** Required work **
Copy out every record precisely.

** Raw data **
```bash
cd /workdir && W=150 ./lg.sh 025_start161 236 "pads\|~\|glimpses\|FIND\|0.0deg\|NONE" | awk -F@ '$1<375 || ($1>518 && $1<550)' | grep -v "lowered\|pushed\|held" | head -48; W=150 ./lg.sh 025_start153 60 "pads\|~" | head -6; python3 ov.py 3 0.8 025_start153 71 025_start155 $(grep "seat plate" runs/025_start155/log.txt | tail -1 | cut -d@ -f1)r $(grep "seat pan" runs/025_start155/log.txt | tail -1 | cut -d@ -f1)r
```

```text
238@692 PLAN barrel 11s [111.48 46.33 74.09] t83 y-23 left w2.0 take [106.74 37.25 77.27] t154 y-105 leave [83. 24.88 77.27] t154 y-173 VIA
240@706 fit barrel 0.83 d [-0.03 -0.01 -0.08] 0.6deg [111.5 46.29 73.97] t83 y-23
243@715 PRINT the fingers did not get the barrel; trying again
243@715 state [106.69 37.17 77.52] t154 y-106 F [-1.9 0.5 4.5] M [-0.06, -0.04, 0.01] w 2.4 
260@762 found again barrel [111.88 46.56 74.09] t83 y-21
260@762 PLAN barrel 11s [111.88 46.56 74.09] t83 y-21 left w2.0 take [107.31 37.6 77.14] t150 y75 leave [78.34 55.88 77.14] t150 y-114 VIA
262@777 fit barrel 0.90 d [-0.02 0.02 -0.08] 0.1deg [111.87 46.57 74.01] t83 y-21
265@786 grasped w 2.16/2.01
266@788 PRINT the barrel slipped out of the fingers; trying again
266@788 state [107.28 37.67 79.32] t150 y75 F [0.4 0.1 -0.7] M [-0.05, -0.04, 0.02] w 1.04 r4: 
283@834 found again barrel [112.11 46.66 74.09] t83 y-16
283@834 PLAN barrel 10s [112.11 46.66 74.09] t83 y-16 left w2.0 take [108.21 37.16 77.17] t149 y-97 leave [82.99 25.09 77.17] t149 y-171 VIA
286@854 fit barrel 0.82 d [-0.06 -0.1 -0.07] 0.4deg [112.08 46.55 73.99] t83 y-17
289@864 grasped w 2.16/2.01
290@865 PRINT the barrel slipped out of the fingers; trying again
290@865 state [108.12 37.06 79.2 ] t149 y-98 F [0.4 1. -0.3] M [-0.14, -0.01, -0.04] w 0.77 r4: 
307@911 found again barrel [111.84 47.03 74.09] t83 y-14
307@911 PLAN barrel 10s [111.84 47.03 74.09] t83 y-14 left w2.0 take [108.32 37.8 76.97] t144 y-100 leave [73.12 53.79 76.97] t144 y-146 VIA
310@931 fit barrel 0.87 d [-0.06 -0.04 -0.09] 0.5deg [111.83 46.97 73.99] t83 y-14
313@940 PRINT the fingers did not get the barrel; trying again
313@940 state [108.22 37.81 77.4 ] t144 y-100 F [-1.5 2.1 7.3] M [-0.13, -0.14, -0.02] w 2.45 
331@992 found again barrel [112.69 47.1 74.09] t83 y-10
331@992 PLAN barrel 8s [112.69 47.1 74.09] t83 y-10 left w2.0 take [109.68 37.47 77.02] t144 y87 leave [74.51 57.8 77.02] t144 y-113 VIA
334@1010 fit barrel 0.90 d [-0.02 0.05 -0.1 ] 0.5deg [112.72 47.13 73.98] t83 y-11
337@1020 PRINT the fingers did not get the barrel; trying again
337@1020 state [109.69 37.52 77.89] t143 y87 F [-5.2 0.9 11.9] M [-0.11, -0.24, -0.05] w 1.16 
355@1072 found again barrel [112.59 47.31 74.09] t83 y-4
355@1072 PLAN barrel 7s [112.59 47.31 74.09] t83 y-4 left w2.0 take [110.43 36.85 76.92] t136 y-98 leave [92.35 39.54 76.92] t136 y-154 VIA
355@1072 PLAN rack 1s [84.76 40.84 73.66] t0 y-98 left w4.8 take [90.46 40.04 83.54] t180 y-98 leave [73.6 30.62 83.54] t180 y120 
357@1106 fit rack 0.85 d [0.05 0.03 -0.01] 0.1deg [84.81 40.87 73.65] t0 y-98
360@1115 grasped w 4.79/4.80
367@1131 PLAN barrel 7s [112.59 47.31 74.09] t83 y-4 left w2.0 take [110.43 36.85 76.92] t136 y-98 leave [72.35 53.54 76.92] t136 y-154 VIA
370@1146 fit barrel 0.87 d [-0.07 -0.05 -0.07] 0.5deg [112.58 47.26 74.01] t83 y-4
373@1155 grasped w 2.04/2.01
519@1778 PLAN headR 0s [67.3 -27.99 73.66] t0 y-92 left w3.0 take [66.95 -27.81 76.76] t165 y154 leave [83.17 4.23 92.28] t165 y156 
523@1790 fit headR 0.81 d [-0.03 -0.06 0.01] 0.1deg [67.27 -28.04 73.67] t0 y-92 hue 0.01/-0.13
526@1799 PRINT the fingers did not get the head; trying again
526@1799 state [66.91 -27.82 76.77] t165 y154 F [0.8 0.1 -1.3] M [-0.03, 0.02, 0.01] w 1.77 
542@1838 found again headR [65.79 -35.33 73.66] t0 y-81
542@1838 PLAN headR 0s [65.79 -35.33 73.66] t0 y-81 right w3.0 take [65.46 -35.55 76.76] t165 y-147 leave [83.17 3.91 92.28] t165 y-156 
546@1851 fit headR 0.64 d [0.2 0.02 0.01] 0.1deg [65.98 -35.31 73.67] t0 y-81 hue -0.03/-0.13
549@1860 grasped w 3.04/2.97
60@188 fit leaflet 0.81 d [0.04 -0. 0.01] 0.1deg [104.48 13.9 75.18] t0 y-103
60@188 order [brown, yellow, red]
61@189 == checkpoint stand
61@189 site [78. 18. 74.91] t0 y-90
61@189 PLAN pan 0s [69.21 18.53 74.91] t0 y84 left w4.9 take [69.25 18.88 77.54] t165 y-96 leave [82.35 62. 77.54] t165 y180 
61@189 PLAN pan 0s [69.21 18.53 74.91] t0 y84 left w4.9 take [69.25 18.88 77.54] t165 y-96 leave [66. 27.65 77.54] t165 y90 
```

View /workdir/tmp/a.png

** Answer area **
```bash
cd /workdir && W=150 ./lg.sh 025_start161 236 "pads\|~\|glimpses\|FIND\|0.0deg\|NONE" | awk -F@ '$1<375 || ($1>518 && $1<550)' | grep -v "lowered\|pushed\|held" | head -48; W=150 ./lg.sh 025_start153 60 "pads\|~" | head -6; python3 ov.py 3 0.8 025_start153 71 025_start155 $(grep "seat plate" runs/025_start155/log.txt | tail -1 | cut -d@ -f1)r $(grep "seat pan" runs/025_start155/log.txt | tail -1 | cut -d@ -f1)r
```

```text
238@692 PLAN barrel 11s [111.48 46.33 74.09] t83 y-23 left w2.0 take [106.74 37.25 77.27] t154 y-105 leave [83. 24.88 77.27] t154 y-173 VIA
240@706 fit barrel 0.83 d [-0.03 -0.01 -0.08] 0.6deg [111.5 46.29 73.97] t83 y-23
243@715 PRINT the fingers did not get the barrel; trying again
243@715 state [106.69 37.17 77.52] t154 y-106 F [-1.9 0.5 4.5] M [-0.06, -0.04, 0.01] w 2.4 
260@762 found again barrel [111.88 46.56 74.09] t83 y-21
260@762 PLAN barrel 11s [111.88 46.56 74.09] t83 y-21 left w2.0 take [107.31 37.6 77.14] t150 y75 leave [78.34 55.88 77.14] t150 y-114 VIA
262@777 fit barrel 0.90 d [-0.02 0.02 -0.08] 0.1deg [111.87 46.57 74.01] t83 y-21
265@786 grasped w 2.16/2.01
266@788 PRINT the barrel slipped out of the fingers; trying again
266@788 state [107.28 37.67 79.32] t150 y75 F [0.4 0.1 -0.7] M [-0.05, -0.04, 0.02] w 1.04 r4: 
283@834 found again barrel [112.11 46.66 74.09] t83 y-16
283@834 PLAN barrel 10s [112.11 46.66 74.09] t83 y-16 left w2.0 take [108.21 37.16 77.17] t149 y-97 leave [82.99 25.09 77.17] t149 y-171 VIA
286@854 fit barrel 0.82 d [-0.06 -0.1 -0.07] 0.4deg [112.08 46.55 73.99] t83 y-17
289@864 grasped w 2.16/2.01
290@865 PRINT the barrel slipped out of the fingers; trying again
290@865 state [108.12 37.06 79.2 ] t149 y-98 F [0.4 1. -0.3] M [-0.14, -0.01, -0.04] w 0.77 r4: 
307@911 found again barrel [111.84 47.03 74.09] t83 y-14
307@911 PLAN barrel 10s [111.84 47.03 74.09] t83 y-14 left w2.0 take [108.32 37.8 76.97] t144 y-100 leave [73.12 53.79 76.97] t144 y-146 VIA
310@931 fit barrel 0.87 d [-0.06 -0.04 -0.09] 0.5deg [111.83 46.97 73.99] t83 y-14
313@940 PRINT the fingers did not get the barrel; trying again
313@940 state [108.22 37.81 77.4 ] t144 y-100 F [-1.5 2.1 7.3] M [-0.13, -0.14, -0.02] w 2.45 
331@992 found again barrel [112.69 47.1 74.09] t83 y-10
331@992 PLAN barrel 8s [112.69 47.1 74.09] t83 y-10 left w2.0 take [109.68 37.47 77.02] t144 y87 leave [74.51 57.8 77.02] t144 y-113 VIA
334@1010 fit barrel 0.90 d [-0.02 0.05 -0.1 ] 0.5deg [112.72 47.13 73.98] t83 y-11
337@1020 PRINT the fingers did not get the barrel; trying again
337@1020 state [109.69 37.52 77.89] t143 y87 F [-5.2 0.9 11.9] M [-0.11, -0.24, -0.05] w 1.16 
355@1072 found again barrel [112.59 47.31 74.09] t83 y-4
355@1072 PLAN barrel 7s [112.59 47.31 74.09] t83 y-4 left w2.0 take [110.43 36.85 76.92] t136 y-98 leave [92.35 39.54 76.92] t136 y-154 VIA
355@1072 PLAN rack 1s [84.76 40.84 73.66] t0 y-98 left w4.8 take [90.46 40.04 83.54] t180 y-98 leave [73.6 30.62 83.54] t180 y120 
357@1106 fit rack 0.85 d [0.05 0.03 -0.01] 0.1deg [84.81 40.87 73.65] t0 y-98
360@1115 grasped w 4.79/4.80
367@1131 PLAN barrel 7s [112.59 47.31 74.09] t83 y-4 left w2.0 take [110.43 36.85 76.92] t136 y-98 leave [72.35 53.54 76.92] t136 y-154 VIA
370@1146 fit barrel 0.87 d [-0.07 -0.05 -0.07] 0.5deg [112.58 47.26 74.01] t83 y-4
373@1155 grasped w 2.04/2.01
519@1778 PLAN headR 0s [67.3 -27.99 73.66] t0 y-92 left w3.0 take [66.95 -27.81 76.76] t165 y154 leave [83.17 4.23 92.28] t165 y156 
523@1790 fit headR 0.81 d [-0.03 -0.06 0.01] 0.1deg [67.27 -28.04 73.67] t0 y-92 hue 0.01/-0.13
526@1799 PRINT the fingers did not get the head; trying again
526@1799 state [66.91 -27.82 76.77] t165 y154 F [0.8 0.1 -1.3] M [-0.03, 0.02, 0.01] w 1.77 
542@1838 found again headR [65.79 -35.33 73.66] t0 y-81
542@1838 PLAN headR 0s [65.79 -35.33 73.66] t0 y-81 right w3.0 take [65.46 -35.55 76.76] t165 y-147 leave [83.17 3.91 92.28] t165 y-156 
546@1851 fit headR 0.64 d [0.2 0.02 0.01] 0.1deg [65.98 -35.31 73.67] t0 y-81 hue -0.03/-0.13
549@1860 grasped w 3.04/2.97
60@188 fit leaflet 0.81 d [0.04 -0. 0.01] 0.1deg [104.48 13.9 75.18] t0 y-103
60@188 order [brown, yellow, red]
61@189 == checkpoint stand
61@189 site [78. 18. 74.91] t0 y-90
61@189 PLAN pan 0s [69.21 18.53 74.91] t0 y84 left w4.9 take [69.25 18.88 77.54] t165 y-96 leave [82.35 62. 77.54] t165 y180 
61@189 PLAN pan 0s [69.21 18.53 74.91] t0 y84 left w4.9 take [69.25 18.88 77.54] t165 y-96 leave [66. 27.65 77.54] t165 y90 
```

View /workdir/tmp/a.png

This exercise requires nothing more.